Dos tiempos, una sola apuesta
Hemos seguido el viaje completo, desde que pulsas enter hasta la última palabra de la respuesta, y todo encaja en una sola idea: la inferencia tiene dos tiempos con físicas opuestas. Primero el prefill, donde el modelo lee tu prompt entero de una sola pasada y en paralelo, y de ahí viene la pausa inicial. Después el decode, donde escribe la respuesta palabra a palabra, con una pasada completa por cada una, y de ahí viene el chorro. El KV cache es lo que mantiene ese chorro a un ritmo estable, el sampling es cómo se elige cada palabra del reparto de probabilidades, y el speculative decoding es el truco para que lo secuencial duela menos.
Si te quedas con una sola idea, que sea esta: el modelo no “genera texto” como un acto único. Hace la misma apuesta de Shannon que vimos en el artículo anterior —¿qué palabra viene ahora?— una y otra vez, una pasada por cada palabra.

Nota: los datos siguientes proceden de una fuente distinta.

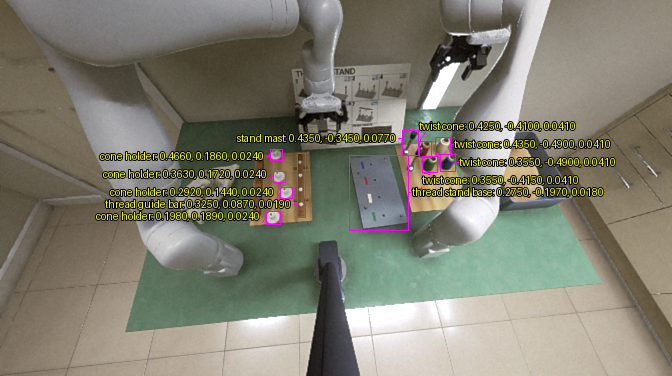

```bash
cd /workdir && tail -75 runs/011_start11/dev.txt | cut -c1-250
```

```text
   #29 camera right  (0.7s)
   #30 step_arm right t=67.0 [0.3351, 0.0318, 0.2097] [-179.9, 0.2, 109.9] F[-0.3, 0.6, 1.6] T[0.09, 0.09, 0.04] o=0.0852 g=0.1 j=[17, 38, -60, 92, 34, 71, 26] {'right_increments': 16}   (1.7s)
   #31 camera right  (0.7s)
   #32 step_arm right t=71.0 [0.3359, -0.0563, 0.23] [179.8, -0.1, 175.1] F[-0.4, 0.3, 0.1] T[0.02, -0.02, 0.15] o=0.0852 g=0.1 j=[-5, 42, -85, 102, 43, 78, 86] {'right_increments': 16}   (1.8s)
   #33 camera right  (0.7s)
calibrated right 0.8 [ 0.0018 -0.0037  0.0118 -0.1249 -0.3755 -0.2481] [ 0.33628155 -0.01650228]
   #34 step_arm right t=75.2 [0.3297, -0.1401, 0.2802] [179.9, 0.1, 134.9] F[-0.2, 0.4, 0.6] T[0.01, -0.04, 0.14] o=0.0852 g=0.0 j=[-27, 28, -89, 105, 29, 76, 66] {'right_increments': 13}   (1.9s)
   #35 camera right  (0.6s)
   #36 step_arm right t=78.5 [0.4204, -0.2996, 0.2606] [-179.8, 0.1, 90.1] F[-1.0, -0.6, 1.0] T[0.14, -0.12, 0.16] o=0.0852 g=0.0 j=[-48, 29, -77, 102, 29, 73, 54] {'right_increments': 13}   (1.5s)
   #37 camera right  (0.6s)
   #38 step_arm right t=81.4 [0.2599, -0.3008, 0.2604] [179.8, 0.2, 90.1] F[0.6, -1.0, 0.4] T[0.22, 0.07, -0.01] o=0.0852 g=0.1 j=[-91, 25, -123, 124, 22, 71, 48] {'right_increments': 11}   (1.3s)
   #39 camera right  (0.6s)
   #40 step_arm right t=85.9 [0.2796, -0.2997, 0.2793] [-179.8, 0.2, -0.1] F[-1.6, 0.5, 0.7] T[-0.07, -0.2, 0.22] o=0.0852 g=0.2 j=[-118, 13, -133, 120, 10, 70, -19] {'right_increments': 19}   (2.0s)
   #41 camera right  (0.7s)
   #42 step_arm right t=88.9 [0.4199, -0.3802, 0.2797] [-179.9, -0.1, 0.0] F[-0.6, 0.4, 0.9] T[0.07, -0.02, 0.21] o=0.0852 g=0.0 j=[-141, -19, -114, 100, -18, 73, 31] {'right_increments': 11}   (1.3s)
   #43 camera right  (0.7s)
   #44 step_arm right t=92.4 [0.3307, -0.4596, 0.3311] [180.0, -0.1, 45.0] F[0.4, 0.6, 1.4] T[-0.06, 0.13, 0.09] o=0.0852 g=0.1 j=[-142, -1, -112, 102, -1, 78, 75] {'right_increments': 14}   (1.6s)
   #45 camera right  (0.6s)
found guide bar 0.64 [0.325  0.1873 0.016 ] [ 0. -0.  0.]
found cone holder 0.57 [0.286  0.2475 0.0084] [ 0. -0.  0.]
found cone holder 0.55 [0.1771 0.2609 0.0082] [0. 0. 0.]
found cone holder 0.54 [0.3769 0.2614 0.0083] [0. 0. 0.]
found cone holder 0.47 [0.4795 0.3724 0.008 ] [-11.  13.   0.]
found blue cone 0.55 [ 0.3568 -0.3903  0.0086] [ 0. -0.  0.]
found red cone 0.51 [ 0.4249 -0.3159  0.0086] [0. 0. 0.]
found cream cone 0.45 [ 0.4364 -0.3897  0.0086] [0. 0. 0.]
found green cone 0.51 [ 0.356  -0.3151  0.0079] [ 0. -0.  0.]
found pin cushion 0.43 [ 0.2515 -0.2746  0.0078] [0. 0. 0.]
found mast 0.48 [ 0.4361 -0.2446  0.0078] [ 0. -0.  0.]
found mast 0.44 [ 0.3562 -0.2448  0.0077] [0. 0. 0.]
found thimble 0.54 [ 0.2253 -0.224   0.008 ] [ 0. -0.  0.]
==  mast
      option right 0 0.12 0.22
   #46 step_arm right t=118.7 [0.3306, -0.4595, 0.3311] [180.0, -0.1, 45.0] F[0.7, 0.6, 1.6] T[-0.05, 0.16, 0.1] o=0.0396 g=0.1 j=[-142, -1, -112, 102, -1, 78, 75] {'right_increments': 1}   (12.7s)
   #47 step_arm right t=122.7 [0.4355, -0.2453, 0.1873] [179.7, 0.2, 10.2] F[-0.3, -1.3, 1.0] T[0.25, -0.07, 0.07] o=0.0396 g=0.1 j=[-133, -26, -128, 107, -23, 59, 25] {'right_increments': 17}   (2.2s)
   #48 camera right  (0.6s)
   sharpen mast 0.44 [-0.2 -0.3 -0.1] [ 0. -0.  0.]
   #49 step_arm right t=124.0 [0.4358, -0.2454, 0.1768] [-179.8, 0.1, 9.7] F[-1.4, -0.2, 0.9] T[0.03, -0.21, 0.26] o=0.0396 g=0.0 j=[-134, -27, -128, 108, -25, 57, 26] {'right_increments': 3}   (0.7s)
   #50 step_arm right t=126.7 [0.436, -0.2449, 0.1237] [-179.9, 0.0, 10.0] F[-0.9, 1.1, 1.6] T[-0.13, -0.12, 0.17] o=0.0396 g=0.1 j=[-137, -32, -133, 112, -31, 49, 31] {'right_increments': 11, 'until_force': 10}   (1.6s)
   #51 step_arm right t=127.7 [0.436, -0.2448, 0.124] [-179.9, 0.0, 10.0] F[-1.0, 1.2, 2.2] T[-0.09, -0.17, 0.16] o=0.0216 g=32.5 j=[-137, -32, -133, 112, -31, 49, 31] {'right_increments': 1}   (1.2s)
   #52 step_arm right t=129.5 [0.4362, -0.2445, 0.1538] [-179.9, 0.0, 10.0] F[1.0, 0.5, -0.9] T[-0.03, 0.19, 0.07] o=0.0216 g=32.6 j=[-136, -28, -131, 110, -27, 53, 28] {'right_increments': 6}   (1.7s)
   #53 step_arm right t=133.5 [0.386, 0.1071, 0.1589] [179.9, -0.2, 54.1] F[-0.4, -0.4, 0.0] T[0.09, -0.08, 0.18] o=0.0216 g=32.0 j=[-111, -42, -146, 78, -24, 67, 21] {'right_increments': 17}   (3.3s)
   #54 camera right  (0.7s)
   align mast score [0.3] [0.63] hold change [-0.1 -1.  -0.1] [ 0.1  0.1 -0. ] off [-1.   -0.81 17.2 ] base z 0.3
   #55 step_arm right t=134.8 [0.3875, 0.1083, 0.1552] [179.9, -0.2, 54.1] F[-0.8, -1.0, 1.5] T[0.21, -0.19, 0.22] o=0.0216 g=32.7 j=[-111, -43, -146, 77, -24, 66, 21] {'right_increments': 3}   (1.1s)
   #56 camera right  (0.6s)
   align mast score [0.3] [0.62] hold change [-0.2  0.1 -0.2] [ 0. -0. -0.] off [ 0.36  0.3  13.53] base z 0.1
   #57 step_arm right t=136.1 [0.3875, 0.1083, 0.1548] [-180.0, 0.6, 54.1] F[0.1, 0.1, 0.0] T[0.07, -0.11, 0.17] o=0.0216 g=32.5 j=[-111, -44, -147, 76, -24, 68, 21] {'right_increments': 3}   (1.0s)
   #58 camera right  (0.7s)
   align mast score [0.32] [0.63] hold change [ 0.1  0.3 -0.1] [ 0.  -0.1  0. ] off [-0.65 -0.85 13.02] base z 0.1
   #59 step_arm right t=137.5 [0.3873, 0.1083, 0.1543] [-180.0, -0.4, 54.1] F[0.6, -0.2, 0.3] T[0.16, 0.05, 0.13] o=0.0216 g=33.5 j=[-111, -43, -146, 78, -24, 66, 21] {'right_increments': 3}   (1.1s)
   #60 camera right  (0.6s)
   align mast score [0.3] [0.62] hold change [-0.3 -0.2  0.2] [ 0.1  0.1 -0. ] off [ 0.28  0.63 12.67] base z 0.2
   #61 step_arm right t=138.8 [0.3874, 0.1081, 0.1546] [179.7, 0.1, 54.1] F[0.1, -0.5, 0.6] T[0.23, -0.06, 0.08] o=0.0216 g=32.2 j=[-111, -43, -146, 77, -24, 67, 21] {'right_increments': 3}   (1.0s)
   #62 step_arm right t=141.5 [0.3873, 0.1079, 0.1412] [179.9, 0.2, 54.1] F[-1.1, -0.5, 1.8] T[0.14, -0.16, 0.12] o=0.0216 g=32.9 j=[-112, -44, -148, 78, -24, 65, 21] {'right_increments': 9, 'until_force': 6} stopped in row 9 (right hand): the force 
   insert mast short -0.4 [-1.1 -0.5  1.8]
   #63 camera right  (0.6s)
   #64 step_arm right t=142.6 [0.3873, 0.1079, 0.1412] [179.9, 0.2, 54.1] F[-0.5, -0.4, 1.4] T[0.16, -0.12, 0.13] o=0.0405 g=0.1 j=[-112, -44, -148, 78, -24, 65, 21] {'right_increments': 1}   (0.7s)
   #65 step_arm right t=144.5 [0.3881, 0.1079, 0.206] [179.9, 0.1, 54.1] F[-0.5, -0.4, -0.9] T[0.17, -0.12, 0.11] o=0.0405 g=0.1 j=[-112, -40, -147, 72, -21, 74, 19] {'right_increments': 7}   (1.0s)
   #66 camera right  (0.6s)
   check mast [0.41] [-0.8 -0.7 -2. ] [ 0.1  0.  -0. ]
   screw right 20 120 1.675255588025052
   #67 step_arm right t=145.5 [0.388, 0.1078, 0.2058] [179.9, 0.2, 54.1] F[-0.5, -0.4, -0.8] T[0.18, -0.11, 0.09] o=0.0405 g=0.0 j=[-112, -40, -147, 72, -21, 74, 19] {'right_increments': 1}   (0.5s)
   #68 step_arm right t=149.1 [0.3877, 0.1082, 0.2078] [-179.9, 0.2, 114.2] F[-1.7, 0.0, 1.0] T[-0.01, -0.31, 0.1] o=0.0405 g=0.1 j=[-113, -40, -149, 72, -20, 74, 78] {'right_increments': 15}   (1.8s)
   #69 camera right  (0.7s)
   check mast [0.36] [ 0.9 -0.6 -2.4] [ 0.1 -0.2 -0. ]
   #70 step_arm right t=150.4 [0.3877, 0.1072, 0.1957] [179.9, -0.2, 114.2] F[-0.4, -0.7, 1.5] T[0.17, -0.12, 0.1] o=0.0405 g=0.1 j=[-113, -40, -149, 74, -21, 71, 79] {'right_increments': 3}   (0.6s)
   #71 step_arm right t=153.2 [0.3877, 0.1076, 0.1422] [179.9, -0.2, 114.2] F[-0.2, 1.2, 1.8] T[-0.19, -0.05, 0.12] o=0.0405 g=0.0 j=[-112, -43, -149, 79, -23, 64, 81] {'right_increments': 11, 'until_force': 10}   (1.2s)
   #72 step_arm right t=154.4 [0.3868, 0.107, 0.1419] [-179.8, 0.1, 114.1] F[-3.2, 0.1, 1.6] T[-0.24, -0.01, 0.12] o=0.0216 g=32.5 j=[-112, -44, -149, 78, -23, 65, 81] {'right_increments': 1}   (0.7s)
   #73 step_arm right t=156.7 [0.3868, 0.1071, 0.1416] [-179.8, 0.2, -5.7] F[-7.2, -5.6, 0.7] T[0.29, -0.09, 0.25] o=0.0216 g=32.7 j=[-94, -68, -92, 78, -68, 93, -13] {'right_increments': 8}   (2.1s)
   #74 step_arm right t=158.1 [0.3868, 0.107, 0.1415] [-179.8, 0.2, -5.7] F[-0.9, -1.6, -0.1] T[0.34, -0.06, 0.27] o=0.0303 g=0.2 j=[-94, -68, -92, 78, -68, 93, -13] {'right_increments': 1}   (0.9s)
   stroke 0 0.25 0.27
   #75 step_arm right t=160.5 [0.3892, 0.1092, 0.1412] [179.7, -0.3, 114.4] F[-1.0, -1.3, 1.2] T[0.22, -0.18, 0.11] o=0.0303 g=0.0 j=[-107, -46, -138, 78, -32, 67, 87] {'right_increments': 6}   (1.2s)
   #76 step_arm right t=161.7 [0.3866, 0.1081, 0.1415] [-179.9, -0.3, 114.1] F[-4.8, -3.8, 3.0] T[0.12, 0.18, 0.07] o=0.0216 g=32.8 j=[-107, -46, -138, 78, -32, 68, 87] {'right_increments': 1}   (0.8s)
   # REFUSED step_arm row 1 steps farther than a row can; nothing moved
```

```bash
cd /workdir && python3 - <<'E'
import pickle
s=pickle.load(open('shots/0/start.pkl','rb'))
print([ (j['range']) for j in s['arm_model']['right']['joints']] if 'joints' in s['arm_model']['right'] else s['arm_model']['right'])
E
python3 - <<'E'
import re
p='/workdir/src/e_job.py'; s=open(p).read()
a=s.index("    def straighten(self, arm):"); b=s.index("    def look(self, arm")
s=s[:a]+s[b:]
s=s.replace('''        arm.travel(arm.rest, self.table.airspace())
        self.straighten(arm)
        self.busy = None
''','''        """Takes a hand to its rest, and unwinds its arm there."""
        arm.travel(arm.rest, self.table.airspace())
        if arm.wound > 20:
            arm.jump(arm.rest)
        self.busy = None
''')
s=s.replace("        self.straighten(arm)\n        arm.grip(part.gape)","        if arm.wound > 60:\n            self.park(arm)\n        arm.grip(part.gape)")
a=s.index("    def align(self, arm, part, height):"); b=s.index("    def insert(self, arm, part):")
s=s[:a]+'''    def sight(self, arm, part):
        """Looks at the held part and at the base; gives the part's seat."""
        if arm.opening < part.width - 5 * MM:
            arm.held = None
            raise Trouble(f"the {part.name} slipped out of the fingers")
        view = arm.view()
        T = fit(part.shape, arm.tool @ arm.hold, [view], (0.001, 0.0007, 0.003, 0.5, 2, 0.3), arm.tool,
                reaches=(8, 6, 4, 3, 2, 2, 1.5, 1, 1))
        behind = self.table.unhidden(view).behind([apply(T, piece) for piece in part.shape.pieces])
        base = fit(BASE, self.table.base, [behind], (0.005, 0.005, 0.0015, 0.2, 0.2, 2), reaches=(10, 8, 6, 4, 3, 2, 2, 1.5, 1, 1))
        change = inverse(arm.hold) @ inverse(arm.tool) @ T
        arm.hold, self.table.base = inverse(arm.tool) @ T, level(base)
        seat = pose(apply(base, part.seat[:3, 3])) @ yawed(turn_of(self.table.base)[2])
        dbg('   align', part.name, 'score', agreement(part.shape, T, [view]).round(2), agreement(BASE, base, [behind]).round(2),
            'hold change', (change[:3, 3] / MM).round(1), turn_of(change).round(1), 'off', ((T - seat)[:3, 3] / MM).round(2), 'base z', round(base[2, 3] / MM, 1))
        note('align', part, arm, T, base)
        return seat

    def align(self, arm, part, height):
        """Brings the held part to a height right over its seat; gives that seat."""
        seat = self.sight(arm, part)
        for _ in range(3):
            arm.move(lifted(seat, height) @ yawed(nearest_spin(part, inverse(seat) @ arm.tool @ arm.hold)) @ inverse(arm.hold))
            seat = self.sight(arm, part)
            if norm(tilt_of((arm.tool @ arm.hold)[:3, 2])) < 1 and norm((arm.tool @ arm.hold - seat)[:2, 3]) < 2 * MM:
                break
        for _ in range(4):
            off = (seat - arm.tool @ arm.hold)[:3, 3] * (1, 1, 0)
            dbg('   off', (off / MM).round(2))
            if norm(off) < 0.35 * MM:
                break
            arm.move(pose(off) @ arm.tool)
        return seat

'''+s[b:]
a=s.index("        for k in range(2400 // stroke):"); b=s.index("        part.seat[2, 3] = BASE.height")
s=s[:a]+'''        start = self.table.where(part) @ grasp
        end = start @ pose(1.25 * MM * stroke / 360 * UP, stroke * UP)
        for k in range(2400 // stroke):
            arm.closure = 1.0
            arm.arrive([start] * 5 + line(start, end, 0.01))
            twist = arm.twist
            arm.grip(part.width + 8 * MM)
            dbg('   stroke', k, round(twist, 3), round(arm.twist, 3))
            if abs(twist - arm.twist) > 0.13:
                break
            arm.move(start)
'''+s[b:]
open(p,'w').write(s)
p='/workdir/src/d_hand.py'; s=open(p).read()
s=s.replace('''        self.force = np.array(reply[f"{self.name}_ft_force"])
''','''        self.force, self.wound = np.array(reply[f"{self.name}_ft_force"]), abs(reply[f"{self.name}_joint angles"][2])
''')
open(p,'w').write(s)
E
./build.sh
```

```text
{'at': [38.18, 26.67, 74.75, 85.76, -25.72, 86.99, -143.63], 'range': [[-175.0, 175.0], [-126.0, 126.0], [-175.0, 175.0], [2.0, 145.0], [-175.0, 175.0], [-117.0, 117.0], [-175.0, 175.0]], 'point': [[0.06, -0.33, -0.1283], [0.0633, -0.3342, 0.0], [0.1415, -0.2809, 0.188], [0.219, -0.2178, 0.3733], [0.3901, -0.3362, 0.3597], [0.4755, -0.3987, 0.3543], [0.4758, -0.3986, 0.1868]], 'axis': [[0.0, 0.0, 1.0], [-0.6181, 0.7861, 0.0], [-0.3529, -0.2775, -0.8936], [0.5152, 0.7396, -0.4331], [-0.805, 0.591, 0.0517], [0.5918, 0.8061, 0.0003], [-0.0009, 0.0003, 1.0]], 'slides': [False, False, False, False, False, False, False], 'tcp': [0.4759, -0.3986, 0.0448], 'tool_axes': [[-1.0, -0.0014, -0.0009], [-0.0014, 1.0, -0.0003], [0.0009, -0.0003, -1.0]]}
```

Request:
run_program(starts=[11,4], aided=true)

Toda la asimetría que notas, y casi todo lo que se paga por ella, sale de un hecho simple: leer se puede hacer de golpe, y escribir no.
Con esto la serie queda redonda. El token es la moneda, el contexto es la memoria, el embedding es el mapa, el transformer es el motor, y la inferencia es el viaje: lo que ocurre cada vez que pones el motor en marcha.
Pero hemos dado por hecho lo más importante, que el modelo apuesta bien. ¿De dónde sale ese criterio? Un modelo recién entrenado sabe predecir la palabra siguiente, pero no sabe, de entrada, comportarse como un asistente útil y prudente. Eso se le enseña en una segunda fase, y ahí aparece el RLHF que dejé plantado en el artículo anterior, con la penalización de Kullback-Leibler haciendo de correa. Cómo se entrena y se alinea un modelo será el próximo artículo.
Y te dejo con la pregunta práctica de siempre. La próxima vez que esperes mirando una respuesta, fíjate en los dos tiempos: cuánto tarda en arrancar y cómo de rápido fluye después. Si trabajas con estos modelos, lleva esa mirada a tu caso concreto: ¿estás pagando, en dinero o en tiempo, por respuestas largas que en realidad nadie necesita tan largas? Casi siempre, el ahorro más fácil no está en lo que el modelo lee, sino en lo que le dejamos escribir.